With the continuous development of computer technology, how to deal with and analyze the potentially insightful information in big data has become an extremely urgent problem that must be overcome. The emergence of computational intelligence and artificial intelligence technology has become an effective way to solve the above problems in various scientific fields. Many outstanding works have further promoted the application of computational intelligence. In the field of image analysis, machine learning (ML) and deep neural networks are used for feature extraction and image segmentation [1,2].

In the field of multimedia communication, with the development of multimedia and communication technology, new services and applications emerge in an endless stream. There are more and more ways for people to obtain information through various terminals, and the audio–visual forms are becoming increasingly abundant; traditional audio, video and emerging virtual reality, augmented reality and other forms are becoming more and more convenient. Ubiquitous multimedia and converged media services are changing people’s lives, which also leads to great changes in business content and data volume. Whether a product can provide users with satisfactory services has become a decisive factor for success in the rapidly changing market environment, which is crucial for communication service providers and business service providers. Under the new market demand, the communication changes from data communication to multimedia communication. User satisfaction is also affected by a variety of factors, and the mechanism of action is much more complex [3,4]. At this time, ML is often used for resource allocation, quality management and quality prediction [5].

Traditionally, the most recognized method is a technology parameter-centric quality metric named quality of service (QoS) [6], which mainly considers objective technical parameters such as jitter, packet loss, delay, etc. It has been widely used in technology and industry. Additional research has found that the key performance QoS of traditional networks measures the objective quality [6]. The QoS does not consider the actual experience of users. Therefore, a good QoS may not satisfy users, which leads to the bottleneck of improving user satisfaction [7].

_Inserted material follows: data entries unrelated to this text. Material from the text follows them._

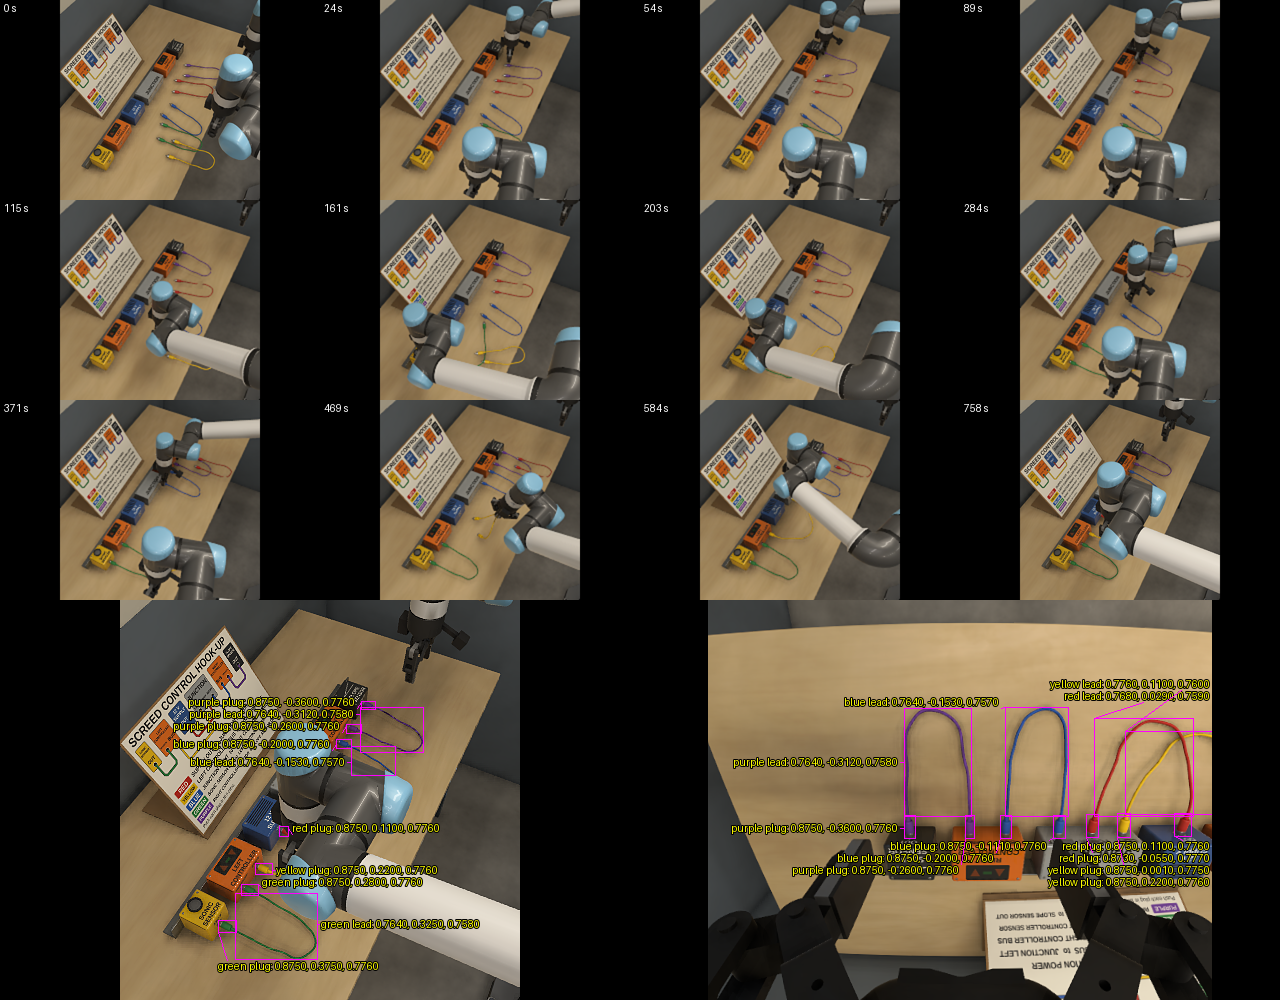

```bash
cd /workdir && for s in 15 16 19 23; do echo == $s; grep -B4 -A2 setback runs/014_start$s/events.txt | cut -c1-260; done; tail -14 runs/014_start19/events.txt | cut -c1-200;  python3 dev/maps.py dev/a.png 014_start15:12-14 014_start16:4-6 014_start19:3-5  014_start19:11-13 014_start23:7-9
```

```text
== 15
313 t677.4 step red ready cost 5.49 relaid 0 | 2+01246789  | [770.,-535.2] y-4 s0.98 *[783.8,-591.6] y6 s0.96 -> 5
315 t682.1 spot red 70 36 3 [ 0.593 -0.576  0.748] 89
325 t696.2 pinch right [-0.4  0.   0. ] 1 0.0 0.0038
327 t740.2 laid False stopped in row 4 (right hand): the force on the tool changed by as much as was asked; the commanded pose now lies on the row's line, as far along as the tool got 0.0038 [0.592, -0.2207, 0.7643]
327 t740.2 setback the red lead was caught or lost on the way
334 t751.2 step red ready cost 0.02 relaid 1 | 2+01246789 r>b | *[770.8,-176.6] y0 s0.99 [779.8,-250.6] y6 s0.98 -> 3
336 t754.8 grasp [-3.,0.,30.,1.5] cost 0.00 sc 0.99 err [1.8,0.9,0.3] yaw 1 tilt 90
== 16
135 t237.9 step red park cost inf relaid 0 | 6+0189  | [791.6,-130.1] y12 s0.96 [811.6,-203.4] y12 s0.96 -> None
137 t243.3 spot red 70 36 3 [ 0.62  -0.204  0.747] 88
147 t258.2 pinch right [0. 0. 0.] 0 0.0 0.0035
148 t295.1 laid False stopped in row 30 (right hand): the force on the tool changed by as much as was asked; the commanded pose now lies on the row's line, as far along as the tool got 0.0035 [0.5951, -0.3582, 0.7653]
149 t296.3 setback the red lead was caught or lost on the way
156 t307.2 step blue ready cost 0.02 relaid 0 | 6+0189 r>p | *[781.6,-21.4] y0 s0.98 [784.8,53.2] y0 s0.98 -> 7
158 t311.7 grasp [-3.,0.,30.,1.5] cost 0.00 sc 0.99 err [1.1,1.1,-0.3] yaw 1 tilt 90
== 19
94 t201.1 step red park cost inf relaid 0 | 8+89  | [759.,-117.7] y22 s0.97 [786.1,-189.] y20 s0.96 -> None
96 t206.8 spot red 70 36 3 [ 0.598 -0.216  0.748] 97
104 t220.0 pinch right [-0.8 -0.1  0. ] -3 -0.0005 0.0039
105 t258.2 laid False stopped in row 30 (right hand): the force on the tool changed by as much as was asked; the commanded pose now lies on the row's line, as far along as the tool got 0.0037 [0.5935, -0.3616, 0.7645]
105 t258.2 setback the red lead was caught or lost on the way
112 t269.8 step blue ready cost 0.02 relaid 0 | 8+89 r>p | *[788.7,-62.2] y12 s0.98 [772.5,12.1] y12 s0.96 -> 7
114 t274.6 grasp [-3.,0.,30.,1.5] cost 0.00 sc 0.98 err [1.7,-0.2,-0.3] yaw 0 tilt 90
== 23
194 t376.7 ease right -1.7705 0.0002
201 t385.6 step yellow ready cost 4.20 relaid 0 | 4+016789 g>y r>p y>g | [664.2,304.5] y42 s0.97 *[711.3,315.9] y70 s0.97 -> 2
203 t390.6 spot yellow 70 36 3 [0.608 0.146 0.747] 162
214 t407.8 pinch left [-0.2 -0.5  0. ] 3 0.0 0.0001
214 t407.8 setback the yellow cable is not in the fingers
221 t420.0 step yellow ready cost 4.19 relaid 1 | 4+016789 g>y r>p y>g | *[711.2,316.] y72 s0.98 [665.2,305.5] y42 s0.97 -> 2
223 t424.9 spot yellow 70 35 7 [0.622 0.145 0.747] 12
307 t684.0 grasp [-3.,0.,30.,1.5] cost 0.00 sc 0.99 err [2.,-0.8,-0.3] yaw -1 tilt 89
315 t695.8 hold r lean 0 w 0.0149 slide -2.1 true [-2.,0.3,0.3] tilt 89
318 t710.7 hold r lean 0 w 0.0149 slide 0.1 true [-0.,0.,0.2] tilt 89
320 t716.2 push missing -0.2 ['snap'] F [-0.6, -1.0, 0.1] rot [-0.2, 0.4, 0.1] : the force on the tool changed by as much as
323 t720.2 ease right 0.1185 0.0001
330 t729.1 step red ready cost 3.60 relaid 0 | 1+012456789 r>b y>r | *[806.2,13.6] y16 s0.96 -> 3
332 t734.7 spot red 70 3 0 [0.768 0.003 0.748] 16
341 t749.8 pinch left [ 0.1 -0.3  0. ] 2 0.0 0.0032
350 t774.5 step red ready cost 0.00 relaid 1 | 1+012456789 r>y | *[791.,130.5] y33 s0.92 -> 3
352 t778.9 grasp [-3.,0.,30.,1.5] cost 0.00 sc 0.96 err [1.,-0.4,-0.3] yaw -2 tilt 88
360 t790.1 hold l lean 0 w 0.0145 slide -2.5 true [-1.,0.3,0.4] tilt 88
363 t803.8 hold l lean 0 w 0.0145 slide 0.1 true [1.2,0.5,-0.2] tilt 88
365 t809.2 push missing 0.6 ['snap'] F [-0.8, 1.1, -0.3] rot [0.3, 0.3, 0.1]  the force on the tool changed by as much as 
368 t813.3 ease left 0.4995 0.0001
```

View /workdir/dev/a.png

International standardization organizations ITU-T [8] defined QoE as “the overall acceptability of an application or service, as perceived subjectively by the end-user” [9]. According to such a definition, the factors influencing QoE are more diverse, including not only audio quality, video quality and network quality, but also service content, multimedia devices and users’ personal feelings [3]. For service providers and network operators, the shift from the traditional quality evaluation method focusing on QoS service performance to the QoE evaluation aiming at users’ perception and demand seems to better reflect the original intention of providing users with better-quality services. Therefore, QoE research has become an interdisciplinary field involving a lot of knowledge, such as social psychology, cognitive science, intelligent computing and engineering science [10].

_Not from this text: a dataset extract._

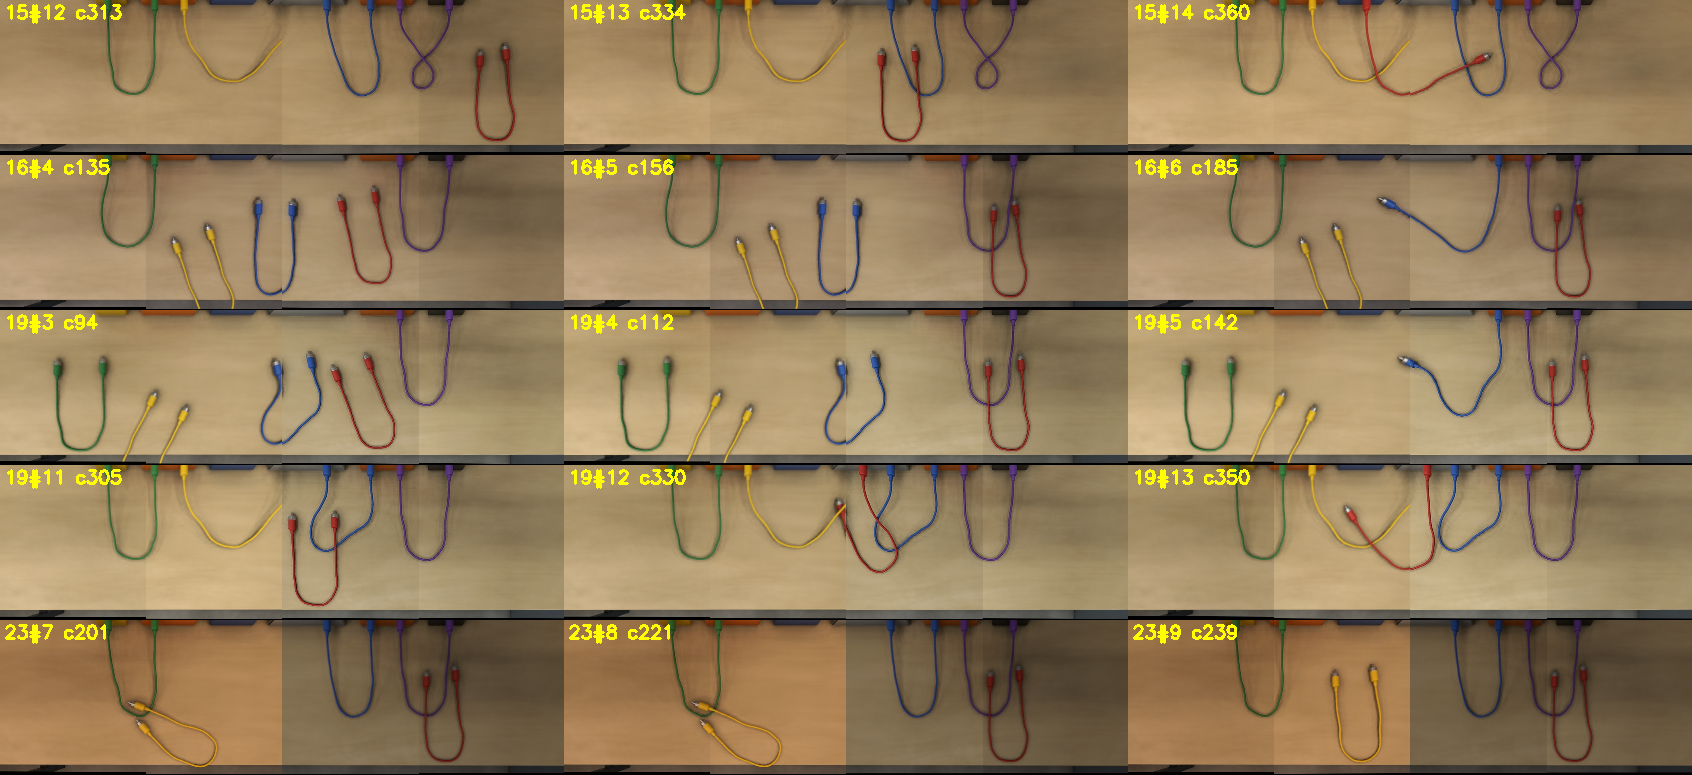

At present, the evaluation methods of QoE are mainly divided into two categories: objective parameter-based evaluation and intelligent cognitive-based subjective evaluation [4,7,11], as shown in Figure 1. The objective parameter-based evaluation method first measures or calculates the objective parameters, or establishes a mathematical estimation model from objective parameters to subjective experience, which is based on the statistical knowledge derived from a large number of data, then the estimation model is further used to transform the objective parameters into the estimated value of experience quality [11]. Both the advantages and disadvantages of this kind of method are very prominent. One advantage is that if a suitable mathematical model has been embedded in the QoE evaluation system, the evaluation of QoE will be efficient. Therefore, it is still the best choice for the actual multimedia business scenario [12]. The disadvantage is that it is impossible to truly experience the multi-level satisfaction of users without their participation. Intelligent cognitive-based subjective evaluation refers to evaluation that requires users’ participation. Either the specific indicators or the information of experience quality needs to be obtained directly from users. It can be reported by users straight away or be measured by users’ relevant physiological variables. These physiological data need to further adopt feature extraction and learning to calculate and analyze the real feelings of the user [7,10,13]. Based on the correlation between perceptual processes and neurophysiology, using advanced calculation and analysis of user neurophysiological indicators to quantify users’ subjective experience is an important way to overcome the bias caused by users’ upper cognitive behavior in the process of subjective feedback [14]. In addition, due to the amount of data and analytical requirements, computational intelligence techniques also provide more feasible methods for subjective QoE prediction and quality analysis [15,16].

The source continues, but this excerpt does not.